This fierce is weak

 Street Fighter V Review Screenshot

HIGH Solid gameplay and new features.

LOW Waiting until June for the complete game.

WTF Launching with this much content missing? Wow.

I first covered Street Fighter V for Gamecritics in a preview last year, and in that piece I said that "SFV feels much like SFIV, so anyone familiar with it will feel right at home".

Now that the game has been released, I'm sad to see that my remark has proven to be untrue, and I'm now forced to eat my words because Street Fighter V has been launched as an incomplete game, and a bit broken to boot. The disappointment I feel towards its current state is magnified because underneath the problems, SFV is actually a fantastic fighter. 

Looking at the facts, anyone who purchases the current retail (or digital) edition of Street Fighter V gets 16 unique fighters, an extremely short story mode, online lobbies, a survival mode, and a training mode. In my opinion this isn't enough content to justify the full retail price of $60, except perhaps to hardcore fans.

I'm not sure why the decision makers at Capcom thought it would be a good idea to release SFV with so little content, and I'm surprised to see so many reviews give the game high praise. Maybe things will improve later, but at the time of this review not only was there little content, what content there was had hiccups. 

Before getting into the specifics of my complaints, let me address the good things Street Fighter V does, and I'll say outright that SFV is one of the toughest games I've had to review. While I don't like the state it was released in, I can't claim that it's anything other than a great fighter, mechanically.

While the core of the game is what most people with fighting game experience would expect from Capcom's storied franchise, there have been some changes. For instance, Focus Attacks from Street Fighter IV have been replaced by new moves called V-Skills, V-Reversals and V-Triggers. 

V-Skills are a range of unique special moves employed by each character. For example, Ken's V-Skill allows him to quickly dash forward and kick, which can be used to catch opponents off guard.

V-Reversals function as a counter for players who are under pressure guarding against attacks. 

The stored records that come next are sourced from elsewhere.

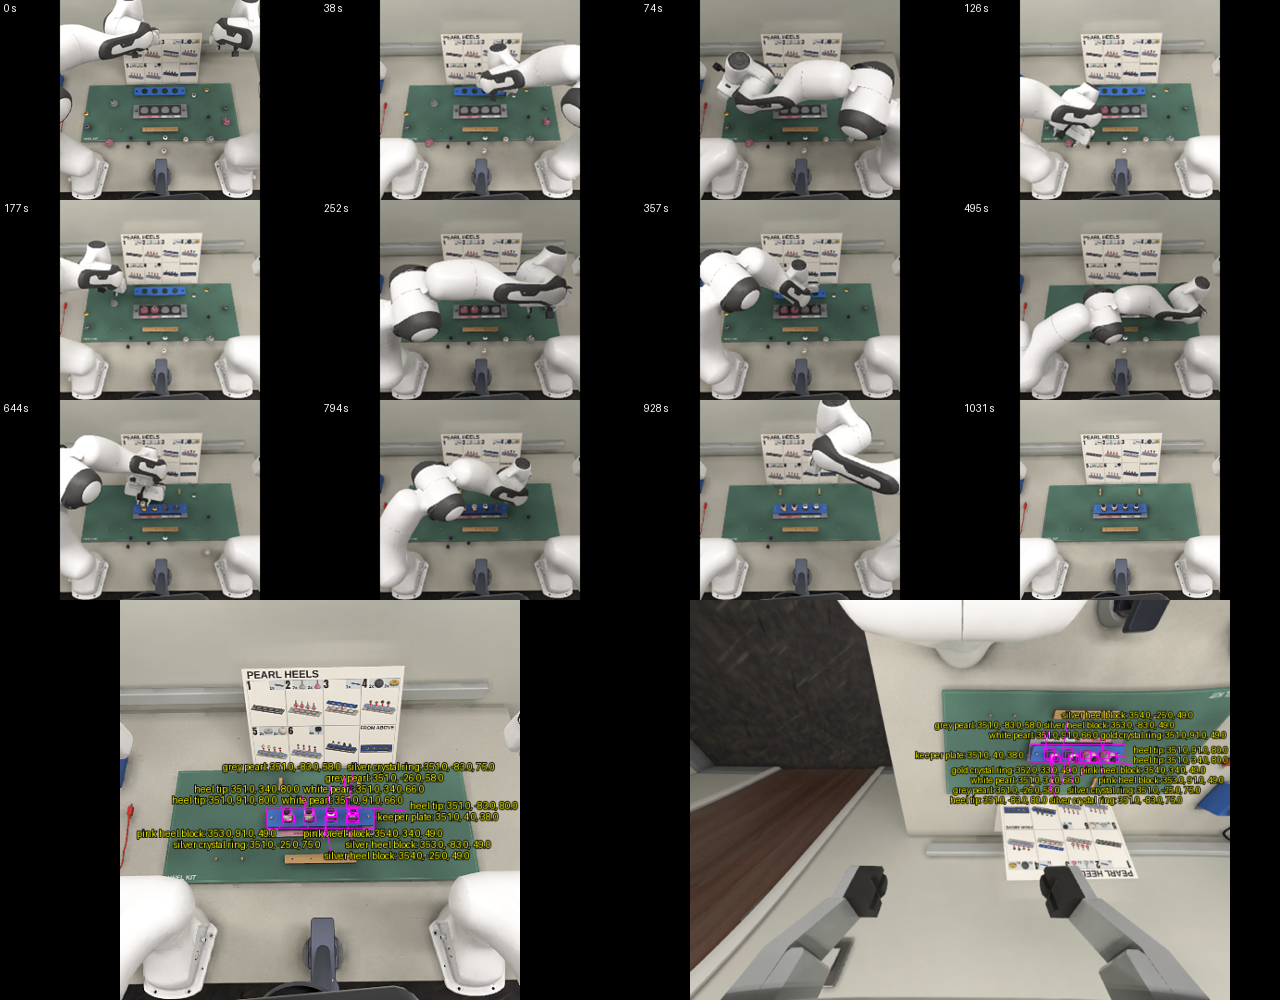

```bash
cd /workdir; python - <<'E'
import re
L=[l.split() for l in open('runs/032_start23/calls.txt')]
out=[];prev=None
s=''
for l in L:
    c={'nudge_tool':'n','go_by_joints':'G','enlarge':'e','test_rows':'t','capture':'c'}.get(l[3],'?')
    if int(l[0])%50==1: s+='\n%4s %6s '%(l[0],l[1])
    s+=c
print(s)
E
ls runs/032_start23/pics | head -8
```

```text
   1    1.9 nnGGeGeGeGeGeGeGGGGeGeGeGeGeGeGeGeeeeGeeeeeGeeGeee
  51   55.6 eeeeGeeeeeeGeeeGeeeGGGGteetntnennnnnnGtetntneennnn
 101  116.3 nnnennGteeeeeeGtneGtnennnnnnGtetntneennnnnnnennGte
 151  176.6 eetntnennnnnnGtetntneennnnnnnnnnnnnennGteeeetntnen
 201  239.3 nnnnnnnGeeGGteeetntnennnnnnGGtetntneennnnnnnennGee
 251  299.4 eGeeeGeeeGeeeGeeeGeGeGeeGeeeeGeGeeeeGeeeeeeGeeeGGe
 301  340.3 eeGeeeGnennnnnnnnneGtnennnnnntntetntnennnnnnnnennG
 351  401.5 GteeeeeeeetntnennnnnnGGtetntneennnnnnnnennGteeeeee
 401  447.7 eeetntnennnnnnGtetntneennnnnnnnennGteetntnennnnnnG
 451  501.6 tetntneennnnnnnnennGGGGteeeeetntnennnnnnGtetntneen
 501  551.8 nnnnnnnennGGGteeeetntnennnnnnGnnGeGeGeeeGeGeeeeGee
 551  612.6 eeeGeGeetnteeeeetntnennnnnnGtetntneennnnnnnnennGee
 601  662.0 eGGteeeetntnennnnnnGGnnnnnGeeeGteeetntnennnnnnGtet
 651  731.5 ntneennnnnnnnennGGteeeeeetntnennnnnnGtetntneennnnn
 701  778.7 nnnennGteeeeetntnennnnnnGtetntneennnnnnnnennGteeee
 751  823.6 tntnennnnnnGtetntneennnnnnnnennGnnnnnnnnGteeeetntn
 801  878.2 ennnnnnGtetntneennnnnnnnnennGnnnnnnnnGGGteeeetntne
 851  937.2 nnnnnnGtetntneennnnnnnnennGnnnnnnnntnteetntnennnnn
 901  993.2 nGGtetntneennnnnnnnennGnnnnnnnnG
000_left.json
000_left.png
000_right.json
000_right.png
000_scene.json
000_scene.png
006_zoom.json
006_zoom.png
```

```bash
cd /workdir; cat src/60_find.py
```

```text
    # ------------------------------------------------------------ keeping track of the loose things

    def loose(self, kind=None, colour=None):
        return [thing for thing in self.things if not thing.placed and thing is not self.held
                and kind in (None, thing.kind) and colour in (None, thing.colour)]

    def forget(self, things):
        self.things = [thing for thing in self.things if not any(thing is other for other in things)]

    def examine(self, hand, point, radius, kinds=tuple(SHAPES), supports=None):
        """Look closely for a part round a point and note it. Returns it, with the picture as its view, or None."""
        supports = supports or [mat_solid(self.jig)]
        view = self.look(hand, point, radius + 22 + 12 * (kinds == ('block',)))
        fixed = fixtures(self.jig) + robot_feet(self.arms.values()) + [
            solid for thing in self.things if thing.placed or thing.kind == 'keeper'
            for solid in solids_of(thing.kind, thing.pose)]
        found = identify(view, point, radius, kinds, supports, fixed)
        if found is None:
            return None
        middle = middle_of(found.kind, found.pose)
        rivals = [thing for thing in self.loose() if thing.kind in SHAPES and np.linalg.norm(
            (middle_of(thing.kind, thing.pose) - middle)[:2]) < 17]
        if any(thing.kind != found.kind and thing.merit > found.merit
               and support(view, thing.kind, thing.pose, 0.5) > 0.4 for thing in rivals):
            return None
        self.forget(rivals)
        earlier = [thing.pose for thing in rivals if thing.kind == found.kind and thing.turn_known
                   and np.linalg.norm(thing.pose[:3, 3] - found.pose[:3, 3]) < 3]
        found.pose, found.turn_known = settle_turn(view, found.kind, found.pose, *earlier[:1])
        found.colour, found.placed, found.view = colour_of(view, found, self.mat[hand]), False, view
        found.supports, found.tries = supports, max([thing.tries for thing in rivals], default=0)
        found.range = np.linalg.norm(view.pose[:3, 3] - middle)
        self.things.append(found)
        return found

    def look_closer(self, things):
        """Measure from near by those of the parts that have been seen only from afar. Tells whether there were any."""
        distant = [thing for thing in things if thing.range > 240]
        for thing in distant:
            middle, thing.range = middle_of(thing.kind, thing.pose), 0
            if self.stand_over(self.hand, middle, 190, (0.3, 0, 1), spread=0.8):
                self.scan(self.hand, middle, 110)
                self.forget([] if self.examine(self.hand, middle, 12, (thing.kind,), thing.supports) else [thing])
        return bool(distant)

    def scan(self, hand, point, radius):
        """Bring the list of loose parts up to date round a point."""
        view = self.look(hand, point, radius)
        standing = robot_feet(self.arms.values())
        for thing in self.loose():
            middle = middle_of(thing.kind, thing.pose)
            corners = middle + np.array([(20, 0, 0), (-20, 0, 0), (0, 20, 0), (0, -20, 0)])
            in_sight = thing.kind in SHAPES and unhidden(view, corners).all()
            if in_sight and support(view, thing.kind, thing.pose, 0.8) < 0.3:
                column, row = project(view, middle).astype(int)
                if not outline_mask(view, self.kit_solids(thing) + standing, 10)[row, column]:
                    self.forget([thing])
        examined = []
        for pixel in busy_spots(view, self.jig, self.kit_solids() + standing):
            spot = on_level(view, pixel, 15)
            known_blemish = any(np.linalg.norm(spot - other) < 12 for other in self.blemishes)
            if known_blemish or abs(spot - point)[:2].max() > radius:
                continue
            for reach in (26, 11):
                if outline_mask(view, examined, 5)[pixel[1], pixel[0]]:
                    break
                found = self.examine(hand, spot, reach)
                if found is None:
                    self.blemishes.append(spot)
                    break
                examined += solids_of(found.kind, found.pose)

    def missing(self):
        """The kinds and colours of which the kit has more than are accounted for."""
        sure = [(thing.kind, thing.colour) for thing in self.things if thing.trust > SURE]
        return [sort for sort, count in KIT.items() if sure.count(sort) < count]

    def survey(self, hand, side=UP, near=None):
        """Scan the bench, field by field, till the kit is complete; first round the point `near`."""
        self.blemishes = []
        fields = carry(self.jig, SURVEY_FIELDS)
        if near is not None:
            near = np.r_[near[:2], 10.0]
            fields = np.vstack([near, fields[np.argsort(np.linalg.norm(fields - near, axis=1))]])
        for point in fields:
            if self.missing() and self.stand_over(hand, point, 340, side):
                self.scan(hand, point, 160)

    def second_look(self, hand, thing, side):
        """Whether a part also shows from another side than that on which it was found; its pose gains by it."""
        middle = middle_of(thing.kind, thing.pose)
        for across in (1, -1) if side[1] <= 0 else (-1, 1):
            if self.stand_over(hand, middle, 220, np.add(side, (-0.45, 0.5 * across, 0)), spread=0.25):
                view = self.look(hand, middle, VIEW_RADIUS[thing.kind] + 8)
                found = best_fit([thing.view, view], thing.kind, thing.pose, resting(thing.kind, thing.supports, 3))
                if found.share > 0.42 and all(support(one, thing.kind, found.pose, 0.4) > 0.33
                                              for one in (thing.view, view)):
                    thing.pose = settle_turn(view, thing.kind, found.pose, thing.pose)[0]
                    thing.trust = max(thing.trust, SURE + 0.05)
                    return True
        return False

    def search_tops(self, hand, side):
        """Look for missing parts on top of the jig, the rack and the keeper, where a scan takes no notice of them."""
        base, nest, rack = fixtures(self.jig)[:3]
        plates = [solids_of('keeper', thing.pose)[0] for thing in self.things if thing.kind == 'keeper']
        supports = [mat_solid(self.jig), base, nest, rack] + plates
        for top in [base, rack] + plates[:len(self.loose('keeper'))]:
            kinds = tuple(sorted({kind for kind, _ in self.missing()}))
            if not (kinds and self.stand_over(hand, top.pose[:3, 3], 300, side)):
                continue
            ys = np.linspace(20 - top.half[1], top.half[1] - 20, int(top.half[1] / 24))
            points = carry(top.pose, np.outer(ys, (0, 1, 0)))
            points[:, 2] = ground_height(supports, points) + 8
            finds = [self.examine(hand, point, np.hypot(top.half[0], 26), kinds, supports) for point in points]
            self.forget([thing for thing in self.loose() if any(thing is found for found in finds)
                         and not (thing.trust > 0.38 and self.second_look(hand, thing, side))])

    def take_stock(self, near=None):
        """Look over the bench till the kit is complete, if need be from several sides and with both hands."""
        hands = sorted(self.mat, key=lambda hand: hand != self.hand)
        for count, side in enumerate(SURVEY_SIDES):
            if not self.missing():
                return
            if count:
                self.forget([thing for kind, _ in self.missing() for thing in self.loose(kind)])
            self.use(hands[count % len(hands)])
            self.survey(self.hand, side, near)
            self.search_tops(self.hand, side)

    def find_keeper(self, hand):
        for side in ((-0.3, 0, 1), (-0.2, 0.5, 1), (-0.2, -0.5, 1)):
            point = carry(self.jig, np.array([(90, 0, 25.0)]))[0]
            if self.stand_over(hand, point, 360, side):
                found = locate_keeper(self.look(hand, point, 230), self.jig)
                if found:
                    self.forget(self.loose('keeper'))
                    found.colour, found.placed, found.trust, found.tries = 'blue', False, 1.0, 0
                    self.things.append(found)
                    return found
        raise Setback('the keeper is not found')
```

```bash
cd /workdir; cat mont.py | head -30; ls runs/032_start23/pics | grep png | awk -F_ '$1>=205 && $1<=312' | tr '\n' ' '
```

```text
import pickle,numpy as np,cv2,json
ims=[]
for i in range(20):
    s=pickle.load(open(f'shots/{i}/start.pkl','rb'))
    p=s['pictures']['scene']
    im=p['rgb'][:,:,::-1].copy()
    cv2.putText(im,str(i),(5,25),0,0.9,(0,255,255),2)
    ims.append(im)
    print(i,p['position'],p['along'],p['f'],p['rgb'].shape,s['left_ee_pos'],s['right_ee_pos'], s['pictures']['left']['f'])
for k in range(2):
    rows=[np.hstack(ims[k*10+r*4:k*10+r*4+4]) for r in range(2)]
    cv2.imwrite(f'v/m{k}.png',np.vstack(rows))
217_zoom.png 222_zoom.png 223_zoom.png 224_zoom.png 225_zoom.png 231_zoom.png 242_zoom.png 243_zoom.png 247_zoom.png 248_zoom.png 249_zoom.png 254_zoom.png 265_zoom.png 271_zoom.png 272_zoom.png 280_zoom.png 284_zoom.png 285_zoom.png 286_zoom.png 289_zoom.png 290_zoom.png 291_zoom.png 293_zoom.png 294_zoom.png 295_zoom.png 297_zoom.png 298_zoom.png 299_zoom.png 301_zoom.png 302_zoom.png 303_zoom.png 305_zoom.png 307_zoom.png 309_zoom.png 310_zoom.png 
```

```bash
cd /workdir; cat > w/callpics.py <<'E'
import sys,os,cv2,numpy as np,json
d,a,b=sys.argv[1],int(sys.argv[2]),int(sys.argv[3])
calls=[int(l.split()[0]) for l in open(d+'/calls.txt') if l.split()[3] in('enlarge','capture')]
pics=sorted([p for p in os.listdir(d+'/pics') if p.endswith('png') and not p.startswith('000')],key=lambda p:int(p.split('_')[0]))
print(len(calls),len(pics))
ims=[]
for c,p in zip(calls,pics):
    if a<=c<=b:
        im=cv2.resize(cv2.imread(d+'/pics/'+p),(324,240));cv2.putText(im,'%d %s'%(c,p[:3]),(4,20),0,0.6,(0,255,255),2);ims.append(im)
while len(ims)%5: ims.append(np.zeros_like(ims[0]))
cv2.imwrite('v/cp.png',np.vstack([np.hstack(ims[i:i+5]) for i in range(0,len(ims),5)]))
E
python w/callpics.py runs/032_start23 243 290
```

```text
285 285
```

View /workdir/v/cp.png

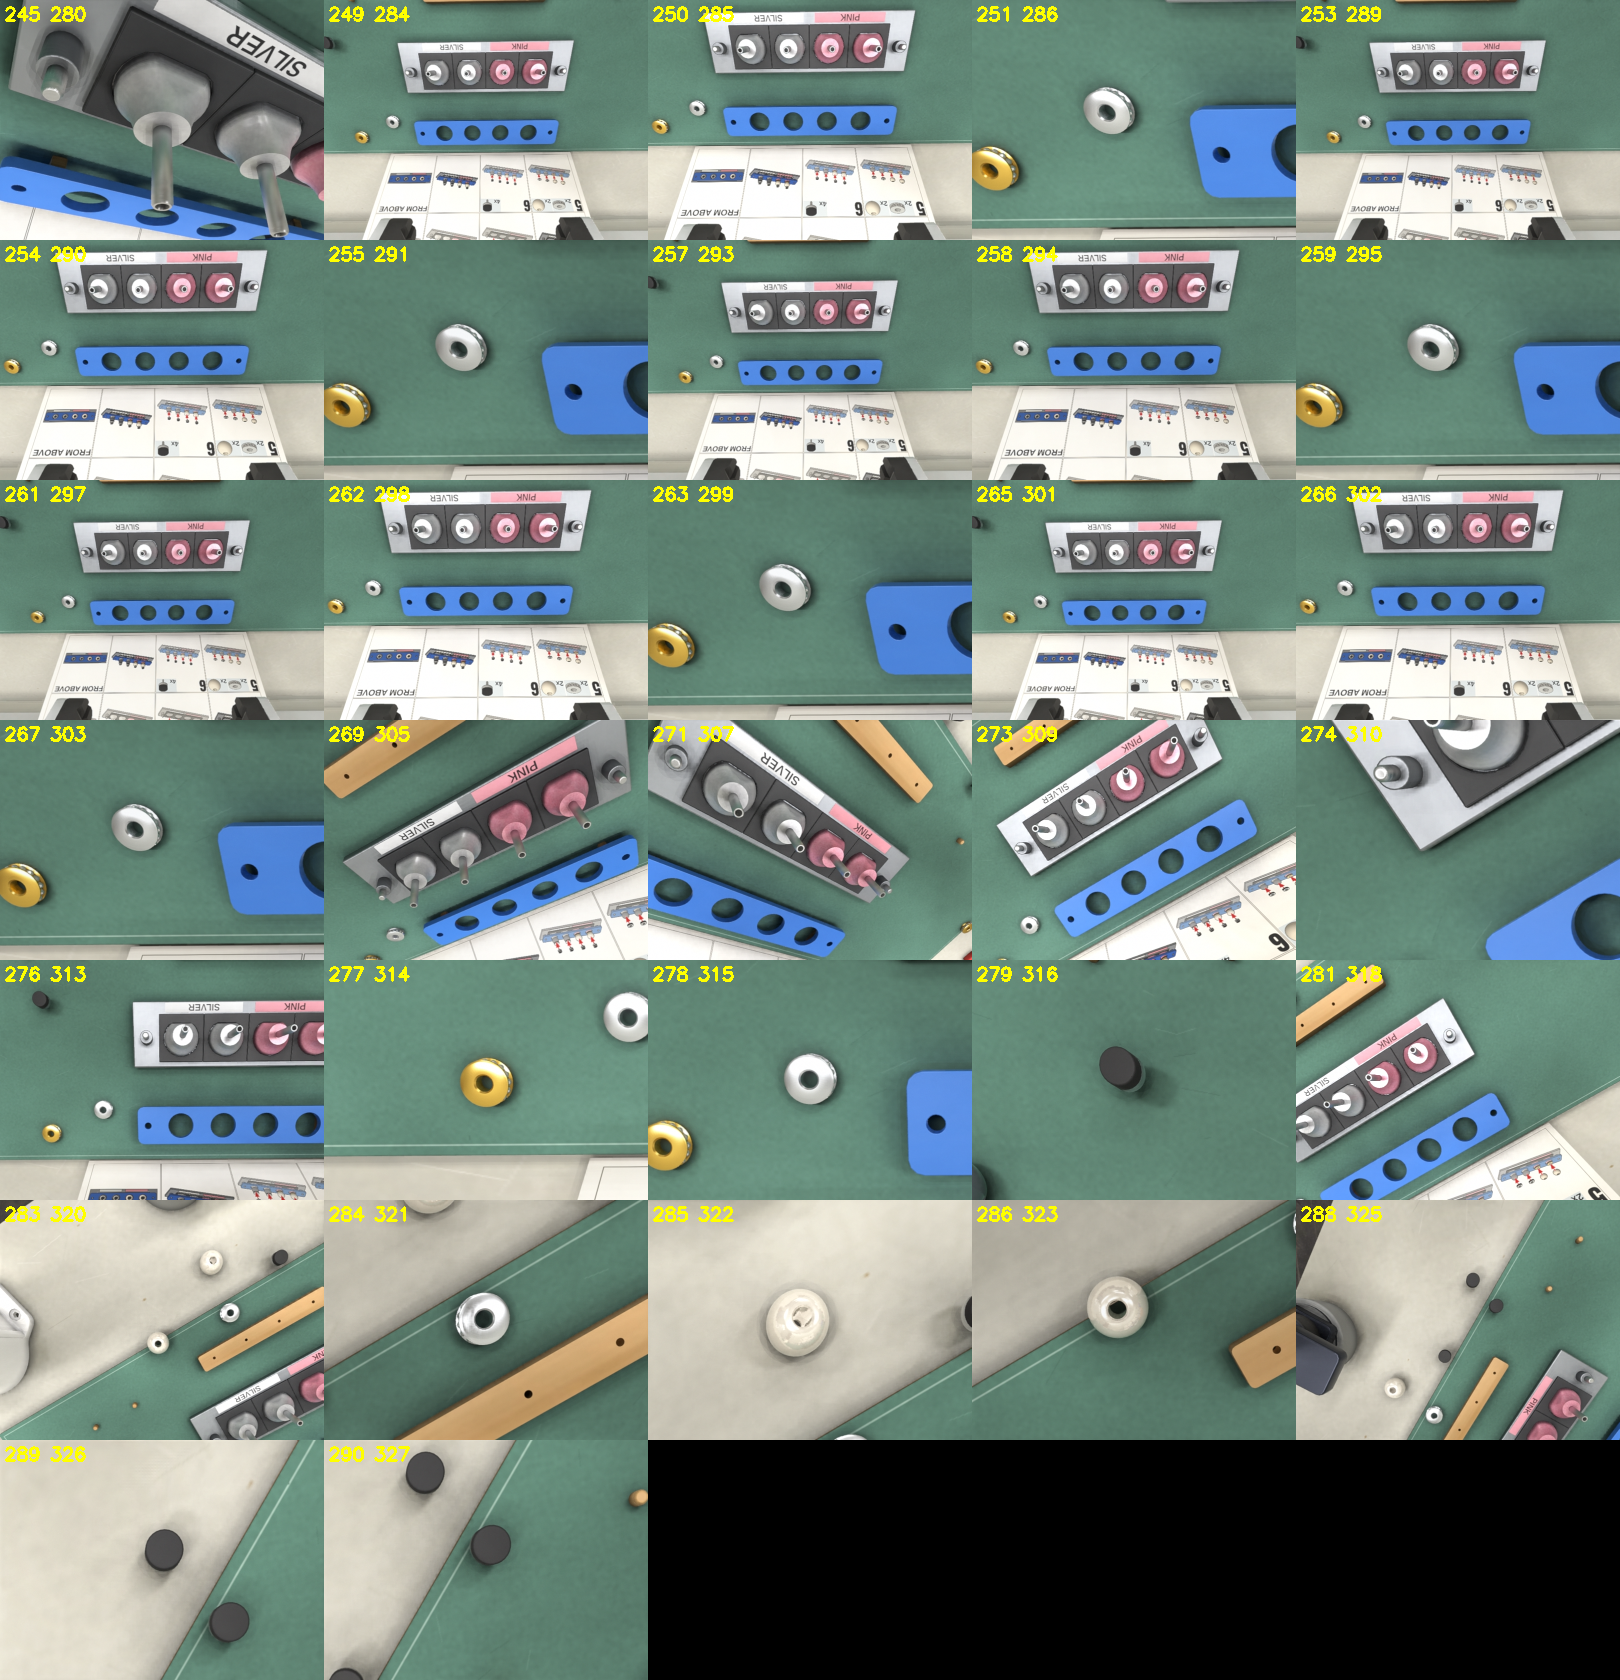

Finally, the V-Trigger activates a special ability. Looking at Ken again, his version adds fire damage and reduces recovery time between attacks. All three of these additions are great.

I was also impressed with how easy it is for players to pick up a character and be able to stand a fighting chance, so Capcom gets the nod from me for building SFV in a way that makes the fighting system enjoyable for all levels of skill. And in general, my time spent with the game has been so enjoyable that the fighting spirit in me returned after years of being dormant. It feels great to play, pure and simple, and Street Fighter V is essentially a good game, but those issues… 

The roster features 16 characters at launch and more DLC characters are on the way, so the roster will grow in the future. These upcoming characters (along with other in-game goodies) can be purchased via 'Zenny' (a.k.a. real money microtransactions) or 'Fight Money'.

Fight Money is earned through gameplay accomplishments such as winning matches or completing various modes, and requires no additional cash expenditure. I can't say how good the system is at the moment, though—the store where things are bought is blacked out until later in March, so the cost of items at the time of review is unknown. Hopefully, the in-game FM economy won't be completely undervalued compared to the cash-based Zenny.

Speaking of servers, I also experienced some online matches where lag was a major problem, and servers would occasionally go offline at unexpected times—dumping me straight back to the main menu even during single player modes. 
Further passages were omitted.